Sometimes an inshore reef will merge with shallow beds of turtle grass, one of the very few true marine plants. These grassy beds provide an environment for seahorses, pipefish, damselfish, wrasses, and the young of some reef fishes, including butterfly-fish, as well as small crustaceans, mollusks and worms. The sea grass also provides forage for the rare dugong (Dugong dugon), or sea cow, which ranges across Indonesian waters.
Plankton
The diver will rarely see plankton, and if he or she does, it will usually be apparent as a cloudiness of the water, or an irritating backscatter in photographs. But plankton is an important link in the reef food chain. Reef areas rich in plankton will be characterized by an abundance of filter-feeders, animals that have evolved methods of sifting or snaring plankton from the current—including soft corals, mussels and oysters, anemones, crinoids, gorgonians and sponges.
Plankton consists of both "plants"—phytoplankton—and "animals"—zooplankton, and the larger zooplankters are predatory on the diatoms and algae of the phytoplankton. The plankton also contains some temporary members, the meroplankton, which consists of the larval stages of fish and invertebrates. As these grow, they settle out of the plankton stream to become part of the swimming nekton (fish, jellyfish) or the crawling or fixed benthos, or bottom dwellers (sea urchins, gorgonians).

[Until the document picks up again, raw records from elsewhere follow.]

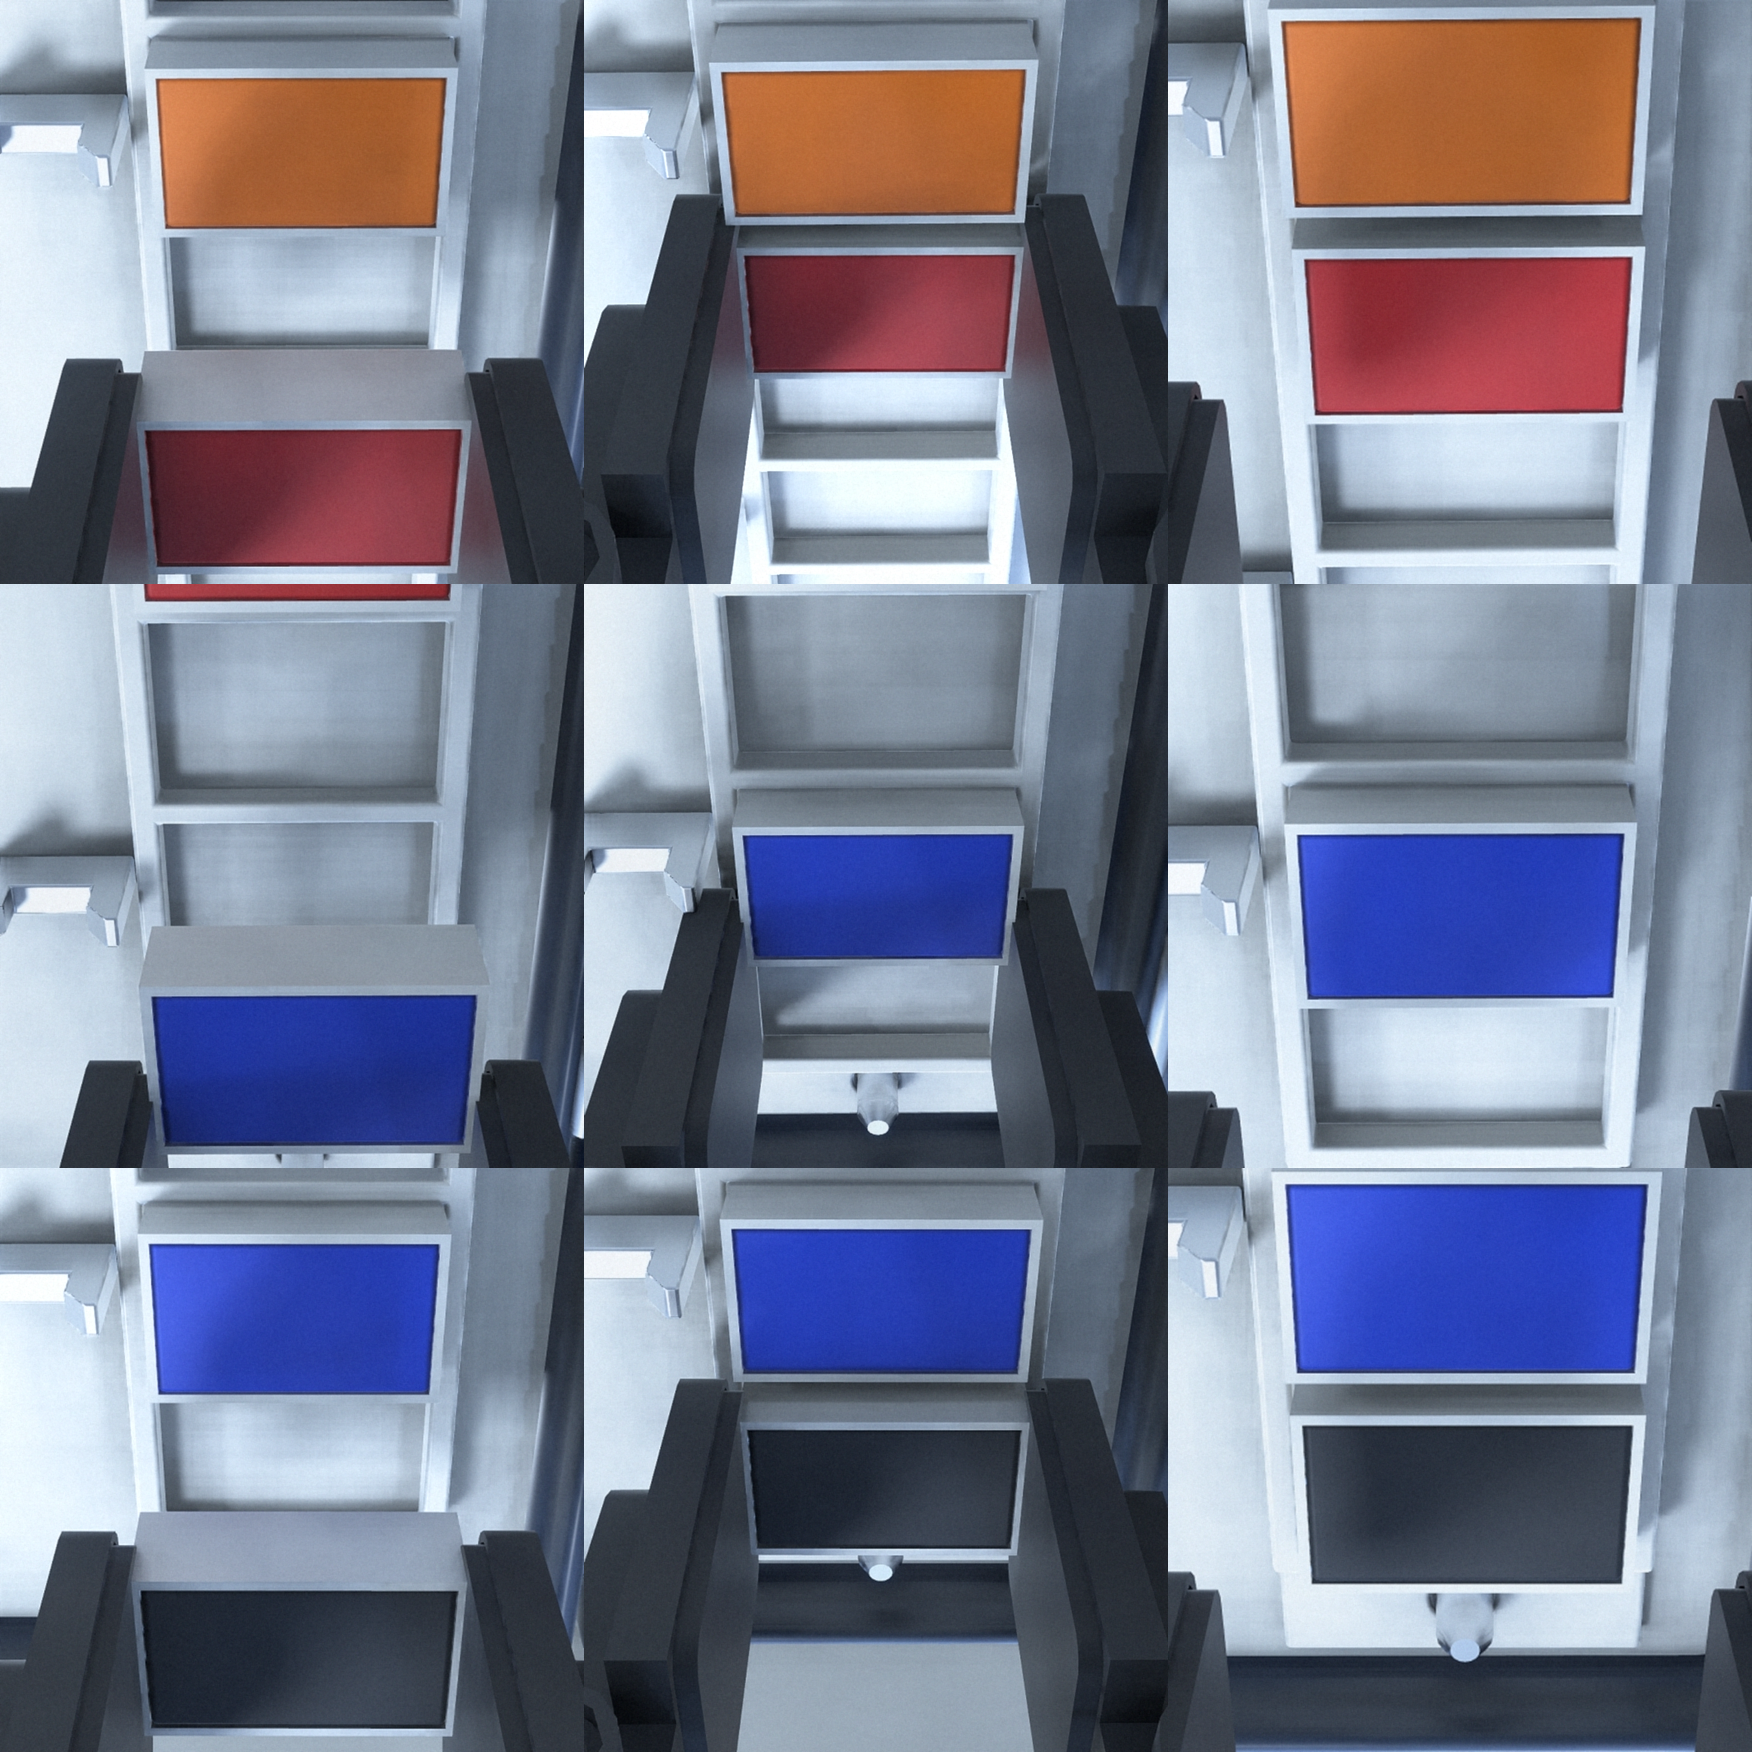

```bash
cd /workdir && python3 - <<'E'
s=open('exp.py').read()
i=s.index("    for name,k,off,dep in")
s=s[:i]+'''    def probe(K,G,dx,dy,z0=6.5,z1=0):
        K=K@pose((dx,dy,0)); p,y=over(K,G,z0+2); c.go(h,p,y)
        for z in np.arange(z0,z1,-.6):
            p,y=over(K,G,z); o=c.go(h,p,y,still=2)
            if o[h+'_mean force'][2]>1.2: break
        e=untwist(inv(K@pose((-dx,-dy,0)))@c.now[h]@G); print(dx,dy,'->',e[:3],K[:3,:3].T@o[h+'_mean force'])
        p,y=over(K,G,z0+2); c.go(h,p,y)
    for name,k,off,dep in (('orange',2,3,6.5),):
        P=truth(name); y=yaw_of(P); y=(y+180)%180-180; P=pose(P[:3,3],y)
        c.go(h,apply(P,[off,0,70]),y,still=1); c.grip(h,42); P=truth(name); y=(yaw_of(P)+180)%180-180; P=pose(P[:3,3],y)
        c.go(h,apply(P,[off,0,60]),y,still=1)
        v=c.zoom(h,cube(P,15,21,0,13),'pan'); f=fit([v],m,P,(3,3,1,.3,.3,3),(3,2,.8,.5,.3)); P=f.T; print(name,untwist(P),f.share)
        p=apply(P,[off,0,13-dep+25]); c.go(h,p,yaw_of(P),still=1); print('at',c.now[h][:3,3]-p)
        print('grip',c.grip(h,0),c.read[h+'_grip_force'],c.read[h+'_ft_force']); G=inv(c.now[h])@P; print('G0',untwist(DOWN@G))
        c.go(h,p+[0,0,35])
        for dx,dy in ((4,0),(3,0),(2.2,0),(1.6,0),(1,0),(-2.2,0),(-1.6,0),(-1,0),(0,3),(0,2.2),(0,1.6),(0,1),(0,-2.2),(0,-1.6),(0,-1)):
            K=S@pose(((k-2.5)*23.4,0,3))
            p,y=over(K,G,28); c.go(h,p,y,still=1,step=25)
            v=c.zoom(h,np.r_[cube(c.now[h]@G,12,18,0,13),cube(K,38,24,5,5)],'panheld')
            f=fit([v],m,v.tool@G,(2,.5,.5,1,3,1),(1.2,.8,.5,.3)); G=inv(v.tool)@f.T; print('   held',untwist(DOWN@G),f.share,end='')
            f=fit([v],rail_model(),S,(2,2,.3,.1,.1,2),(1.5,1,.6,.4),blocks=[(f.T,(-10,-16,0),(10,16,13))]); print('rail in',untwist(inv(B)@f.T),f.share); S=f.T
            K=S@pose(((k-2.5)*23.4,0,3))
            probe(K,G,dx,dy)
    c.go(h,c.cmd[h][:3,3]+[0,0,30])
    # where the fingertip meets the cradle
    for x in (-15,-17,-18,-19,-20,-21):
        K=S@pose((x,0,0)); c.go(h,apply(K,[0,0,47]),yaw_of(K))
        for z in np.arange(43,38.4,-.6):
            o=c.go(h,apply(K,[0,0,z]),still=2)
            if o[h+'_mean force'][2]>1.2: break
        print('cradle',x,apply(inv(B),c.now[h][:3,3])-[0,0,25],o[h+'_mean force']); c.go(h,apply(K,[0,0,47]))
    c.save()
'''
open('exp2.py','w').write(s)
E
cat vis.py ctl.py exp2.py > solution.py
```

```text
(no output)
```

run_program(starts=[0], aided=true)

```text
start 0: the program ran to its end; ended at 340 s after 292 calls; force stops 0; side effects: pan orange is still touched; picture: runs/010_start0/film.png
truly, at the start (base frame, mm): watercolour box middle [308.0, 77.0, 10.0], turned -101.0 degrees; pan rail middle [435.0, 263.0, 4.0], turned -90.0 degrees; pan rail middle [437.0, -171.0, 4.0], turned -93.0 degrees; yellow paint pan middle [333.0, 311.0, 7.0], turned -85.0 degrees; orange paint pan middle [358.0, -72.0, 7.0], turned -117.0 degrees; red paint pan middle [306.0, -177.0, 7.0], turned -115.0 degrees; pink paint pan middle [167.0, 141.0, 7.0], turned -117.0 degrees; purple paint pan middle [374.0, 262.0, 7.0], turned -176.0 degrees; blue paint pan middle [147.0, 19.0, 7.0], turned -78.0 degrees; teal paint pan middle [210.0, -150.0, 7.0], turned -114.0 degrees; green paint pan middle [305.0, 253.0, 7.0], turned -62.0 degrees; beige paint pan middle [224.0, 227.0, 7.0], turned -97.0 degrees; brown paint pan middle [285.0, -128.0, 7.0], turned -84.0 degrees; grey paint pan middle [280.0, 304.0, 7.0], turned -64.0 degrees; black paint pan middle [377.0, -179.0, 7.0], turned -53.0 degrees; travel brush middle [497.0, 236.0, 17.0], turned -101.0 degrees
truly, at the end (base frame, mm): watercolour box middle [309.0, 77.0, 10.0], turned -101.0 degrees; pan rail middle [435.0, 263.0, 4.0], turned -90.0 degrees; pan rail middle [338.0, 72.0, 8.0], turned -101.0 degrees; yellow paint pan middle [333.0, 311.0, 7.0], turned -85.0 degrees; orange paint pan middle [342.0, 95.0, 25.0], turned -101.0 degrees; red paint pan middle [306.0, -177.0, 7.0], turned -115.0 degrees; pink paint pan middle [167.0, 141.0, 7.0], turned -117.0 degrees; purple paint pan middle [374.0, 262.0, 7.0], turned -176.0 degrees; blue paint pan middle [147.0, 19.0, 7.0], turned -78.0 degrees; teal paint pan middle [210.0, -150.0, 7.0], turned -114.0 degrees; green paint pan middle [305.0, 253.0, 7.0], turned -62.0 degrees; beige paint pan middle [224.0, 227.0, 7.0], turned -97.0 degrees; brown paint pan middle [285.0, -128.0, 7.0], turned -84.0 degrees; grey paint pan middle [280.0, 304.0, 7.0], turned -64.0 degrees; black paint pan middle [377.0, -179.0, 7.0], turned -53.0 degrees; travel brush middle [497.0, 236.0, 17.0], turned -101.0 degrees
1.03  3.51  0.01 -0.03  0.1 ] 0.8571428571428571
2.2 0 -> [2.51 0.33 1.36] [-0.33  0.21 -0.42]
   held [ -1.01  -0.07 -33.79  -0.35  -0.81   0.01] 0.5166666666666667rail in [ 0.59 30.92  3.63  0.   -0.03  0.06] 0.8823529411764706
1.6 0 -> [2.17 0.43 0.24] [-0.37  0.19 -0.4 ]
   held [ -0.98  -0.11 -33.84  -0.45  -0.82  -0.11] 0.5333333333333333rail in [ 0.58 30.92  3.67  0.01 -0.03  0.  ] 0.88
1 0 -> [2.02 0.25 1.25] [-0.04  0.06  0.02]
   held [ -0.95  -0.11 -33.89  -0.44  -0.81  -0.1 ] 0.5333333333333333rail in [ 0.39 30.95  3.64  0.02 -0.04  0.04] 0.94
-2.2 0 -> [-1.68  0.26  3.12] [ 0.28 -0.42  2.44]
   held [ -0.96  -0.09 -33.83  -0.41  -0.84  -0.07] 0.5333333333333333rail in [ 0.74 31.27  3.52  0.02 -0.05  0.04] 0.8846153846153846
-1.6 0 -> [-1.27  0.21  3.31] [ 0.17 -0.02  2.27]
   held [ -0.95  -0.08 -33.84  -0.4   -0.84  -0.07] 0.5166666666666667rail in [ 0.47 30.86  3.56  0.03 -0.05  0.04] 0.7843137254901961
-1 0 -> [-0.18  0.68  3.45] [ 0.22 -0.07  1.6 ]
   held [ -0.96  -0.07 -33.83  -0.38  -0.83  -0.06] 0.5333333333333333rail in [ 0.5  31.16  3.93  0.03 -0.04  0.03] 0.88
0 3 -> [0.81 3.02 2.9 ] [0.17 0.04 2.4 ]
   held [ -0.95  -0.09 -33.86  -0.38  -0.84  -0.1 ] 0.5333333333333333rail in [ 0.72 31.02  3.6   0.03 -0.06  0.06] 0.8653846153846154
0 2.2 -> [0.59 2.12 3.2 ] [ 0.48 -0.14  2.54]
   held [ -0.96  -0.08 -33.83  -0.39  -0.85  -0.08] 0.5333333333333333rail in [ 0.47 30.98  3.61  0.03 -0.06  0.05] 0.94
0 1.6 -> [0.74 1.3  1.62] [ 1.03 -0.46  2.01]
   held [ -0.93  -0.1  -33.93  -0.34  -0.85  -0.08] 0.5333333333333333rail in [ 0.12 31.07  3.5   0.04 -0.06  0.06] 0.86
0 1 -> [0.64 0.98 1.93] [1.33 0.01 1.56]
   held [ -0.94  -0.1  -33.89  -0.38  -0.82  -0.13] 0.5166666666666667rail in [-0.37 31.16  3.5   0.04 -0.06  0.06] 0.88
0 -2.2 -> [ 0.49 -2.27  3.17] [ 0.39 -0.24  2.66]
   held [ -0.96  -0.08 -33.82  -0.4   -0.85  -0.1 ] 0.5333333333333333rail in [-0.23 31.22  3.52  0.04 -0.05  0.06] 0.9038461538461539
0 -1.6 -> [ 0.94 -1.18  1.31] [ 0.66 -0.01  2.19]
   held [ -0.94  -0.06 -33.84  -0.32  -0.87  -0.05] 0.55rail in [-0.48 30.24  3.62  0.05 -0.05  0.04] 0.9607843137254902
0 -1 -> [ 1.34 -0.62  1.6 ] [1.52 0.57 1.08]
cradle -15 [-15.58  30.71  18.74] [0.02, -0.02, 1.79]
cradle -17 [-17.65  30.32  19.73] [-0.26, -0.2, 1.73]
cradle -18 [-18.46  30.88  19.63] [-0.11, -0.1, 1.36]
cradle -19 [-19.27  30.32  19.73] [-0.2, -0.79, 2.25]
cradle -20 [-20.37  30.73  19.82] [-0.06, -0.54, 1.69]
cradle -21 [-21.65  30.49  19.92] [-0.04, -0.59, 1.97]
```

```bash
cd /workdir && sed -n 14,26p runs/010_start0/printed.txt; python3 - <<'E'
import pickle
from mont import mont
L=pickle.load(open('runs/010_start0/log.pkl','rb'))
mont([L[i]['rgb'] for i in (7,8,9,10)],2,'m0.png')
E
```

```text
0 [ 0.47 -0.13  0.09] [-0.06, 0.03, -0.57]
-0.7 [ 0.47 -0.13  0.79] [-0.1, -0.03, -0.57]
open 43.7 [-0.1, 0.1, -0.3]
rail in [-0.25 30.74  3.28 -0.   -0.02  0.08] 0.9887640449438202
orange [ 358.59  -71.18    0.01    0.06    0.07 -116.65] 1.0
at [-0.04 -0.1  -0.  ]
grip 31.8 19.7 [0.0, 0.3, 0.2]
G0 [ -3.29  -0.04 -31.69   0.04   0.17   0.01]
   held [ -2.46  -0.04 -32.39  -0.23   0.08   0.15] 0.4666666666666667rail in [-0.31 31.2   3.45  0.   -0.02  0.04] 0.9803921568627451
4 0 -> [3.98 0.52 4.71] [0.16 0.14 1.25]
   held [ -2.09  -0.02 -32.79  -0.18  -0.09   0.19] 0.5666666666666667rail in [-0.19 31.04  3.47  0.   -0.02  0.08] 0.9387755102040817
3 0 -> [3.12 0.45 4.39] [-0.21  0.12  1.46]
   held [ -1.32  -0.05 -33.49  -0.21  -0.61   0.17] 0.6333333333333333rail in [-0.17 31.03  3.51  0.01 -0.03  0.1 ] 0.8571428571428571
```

Sapphire damsels, Pomacentrus pavo, take shelter in the sponge Cribrochalina. Halmahera, Maluku.
Sponges
Indonesian reef sponges vary in size from tiny to huge, from the small patches of color provided by encrusting sponges (family Clionidae) to the meter-high barrel sponges (Xestospongia). All sponges are members of the phylum Porifera, "the hole-bearers," and their porous, "spongy" nature is crucial to their mode of feeding. Sponges are the archetypal filter-feeders, straining plankters from the water through myriad microscopic pores.